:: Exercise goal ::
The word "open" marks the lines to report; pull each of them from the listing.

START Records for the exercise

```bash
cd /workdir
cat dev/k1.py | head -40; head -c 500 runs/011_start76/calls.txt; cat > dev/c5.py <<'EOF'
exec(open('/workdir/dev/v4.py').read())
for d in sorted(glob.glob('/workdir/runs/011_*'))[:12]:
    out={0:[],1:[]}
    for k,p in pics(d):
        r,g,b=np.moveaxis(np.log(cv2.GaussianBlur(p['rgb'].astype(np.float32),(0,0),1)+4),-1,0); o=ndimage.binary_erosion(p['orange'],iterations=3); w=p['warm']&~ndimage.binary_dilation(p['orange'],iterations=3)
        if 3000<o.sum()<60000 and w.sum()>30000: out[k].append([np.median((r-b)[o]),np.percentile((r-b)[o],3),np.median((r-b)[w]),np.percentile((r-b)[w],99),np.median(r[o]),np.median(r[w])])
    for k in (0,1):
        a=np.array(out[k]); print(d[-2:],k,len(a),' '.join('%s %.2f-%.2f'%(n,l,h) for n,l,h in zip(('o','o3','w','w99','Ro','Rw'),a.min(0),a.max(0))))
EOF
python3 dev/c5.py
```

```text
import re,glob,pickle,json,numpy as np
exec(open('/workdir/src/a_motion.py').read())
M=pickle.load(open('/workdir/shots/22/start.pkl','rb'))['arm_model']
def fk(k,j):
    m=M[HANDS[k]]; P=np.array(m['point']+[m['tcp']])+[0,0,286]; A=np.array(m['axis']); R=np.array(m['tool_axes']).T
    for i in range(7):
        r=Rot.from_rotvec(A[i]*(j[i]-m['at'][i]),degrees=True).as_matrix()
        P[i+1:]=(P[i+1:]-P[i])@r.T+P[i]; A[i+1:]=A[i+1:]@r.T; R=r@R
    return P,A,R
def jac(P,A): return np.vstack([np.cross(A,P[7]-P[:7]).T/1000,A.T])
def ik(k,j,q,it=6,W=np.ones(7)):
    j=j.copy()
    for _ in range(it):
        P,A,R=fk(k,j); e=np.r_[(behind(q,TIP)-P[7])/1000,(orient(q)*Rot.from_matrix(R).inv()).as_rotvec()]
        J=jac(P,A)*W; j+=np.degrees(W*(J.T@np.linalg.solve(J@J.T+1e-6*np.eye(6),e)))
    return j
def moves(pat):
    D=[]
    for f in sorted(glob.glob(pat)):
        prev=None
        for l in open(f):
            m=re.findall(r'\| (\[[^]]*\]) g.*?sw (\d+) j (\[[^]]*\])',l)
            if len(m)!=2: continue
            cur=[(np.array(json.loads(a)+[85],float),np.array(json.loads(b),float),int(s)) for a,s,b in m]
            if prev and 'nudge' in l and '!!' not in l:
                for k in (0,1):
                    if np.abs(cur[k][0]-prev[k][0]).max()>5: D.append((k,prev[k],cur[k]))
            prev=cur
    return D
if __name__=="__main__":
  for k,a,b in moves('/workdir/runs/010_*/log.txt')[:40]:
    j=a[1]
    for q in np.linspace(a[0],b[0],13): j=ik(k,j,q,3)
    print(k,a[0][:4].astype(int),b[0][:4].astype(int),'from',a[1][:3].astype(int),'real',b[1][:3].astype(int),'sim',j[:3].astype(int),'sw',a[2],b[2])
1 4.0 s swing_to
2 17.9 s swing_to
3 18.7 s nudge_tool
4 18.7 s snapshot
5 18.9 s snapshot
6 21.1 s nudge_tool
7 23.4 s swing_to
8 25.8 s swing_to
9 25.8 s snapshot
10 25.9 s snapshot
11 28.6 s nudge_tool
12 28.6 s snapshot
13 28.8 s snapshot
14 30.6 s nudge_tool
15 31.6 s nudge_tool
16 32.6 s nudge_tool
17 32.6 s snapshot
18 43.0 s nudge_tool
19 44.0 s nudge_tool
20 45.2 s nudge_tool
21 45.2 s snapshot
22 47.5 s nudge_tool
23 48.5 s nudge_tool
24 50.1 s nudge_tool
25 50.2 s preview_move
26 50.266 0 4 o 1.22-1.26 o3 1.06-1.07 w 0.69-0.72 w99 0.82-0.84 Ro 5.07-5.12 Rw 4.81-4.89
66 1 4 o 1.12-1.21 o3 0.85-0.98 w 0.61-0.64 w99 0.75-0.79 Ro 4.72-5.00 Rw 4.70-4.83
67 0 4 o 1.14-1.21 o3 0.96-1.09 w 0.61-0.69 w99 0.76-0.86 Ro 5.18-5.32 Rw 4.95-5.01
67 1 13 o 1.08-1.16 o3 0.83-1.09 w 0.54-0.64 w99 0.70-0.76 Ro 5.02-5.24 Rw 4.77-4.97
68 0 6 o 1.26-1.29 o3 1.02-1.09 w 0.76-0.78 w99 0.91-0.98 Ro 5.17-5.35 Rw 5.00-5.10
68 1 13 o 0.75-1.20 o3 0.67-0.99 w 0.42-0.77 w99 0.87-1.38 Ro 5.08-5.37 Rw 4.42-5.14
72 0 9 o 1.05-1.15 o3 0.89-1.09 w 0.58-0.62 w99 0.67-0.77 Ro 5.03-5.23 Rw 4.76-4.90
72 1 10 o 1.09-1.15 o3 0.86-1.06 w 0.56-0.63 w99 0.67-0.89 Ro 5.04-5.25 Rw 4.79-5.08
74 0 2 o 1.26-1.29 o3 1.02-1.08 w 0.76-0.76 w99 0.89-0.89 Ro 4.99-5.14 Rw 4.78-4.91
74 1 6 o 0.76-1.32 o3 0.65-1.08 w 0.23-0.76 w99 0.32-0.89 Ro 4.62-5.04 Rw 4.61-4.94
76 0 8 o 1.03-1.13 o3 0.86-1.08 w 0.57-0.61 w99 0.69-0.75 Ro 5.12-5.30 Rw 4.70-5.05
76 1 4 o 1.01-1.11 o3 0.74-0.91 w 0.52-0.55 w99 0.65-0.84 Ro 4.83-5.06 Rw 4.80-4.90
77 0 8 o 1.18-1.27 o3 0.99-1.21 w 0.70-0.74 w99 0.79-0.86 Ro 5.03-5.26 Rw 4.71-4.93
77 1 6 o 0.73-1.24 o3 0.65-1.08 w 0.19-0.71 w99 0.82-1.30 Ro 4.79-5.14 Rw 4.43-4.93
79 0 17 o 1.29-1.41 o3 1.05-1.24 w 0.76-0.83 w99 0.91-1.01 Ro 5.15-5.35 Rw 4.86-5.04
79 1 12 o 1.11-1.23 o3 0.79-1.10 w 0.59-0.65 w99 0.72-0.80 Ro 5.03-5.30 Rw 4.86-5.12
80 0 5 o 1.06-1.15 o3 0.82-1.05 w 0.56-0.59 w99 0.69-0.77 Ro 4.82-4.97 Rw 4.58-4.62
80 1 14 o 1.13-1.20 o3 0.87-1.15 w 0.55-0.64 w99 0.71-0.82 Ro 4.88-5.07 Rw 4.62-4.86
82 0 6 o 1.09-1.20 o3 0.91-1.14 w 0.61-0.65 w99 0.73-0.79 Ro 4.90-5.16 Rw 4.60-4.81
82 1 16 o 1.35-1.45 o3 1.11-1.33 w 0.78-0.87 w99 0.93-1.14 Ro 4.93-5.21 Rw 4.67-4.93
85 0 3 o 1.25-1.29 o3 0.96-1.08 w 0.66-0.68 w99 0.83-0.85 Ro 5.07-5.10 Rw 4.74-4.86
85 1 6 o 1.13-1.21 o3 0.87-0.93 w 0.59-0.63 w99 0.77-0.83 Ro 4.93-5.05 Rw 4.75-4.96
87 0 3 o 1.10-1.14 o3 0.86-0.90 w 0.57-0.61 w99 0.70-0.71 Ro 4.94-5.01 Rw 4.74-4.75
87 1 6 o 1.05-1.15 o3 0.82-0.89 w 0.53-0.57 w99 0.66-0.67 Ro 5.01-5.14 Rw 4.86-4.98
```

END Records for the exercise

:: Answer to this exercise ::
exec(open('/workdir/dev/v4.py').read())
exec(open('/workdir/src/a_motion.py').read())
M=pickle.load(open('/workdir/shots/22/start.pkl','rb'))['arm_model']
        for l in open(f):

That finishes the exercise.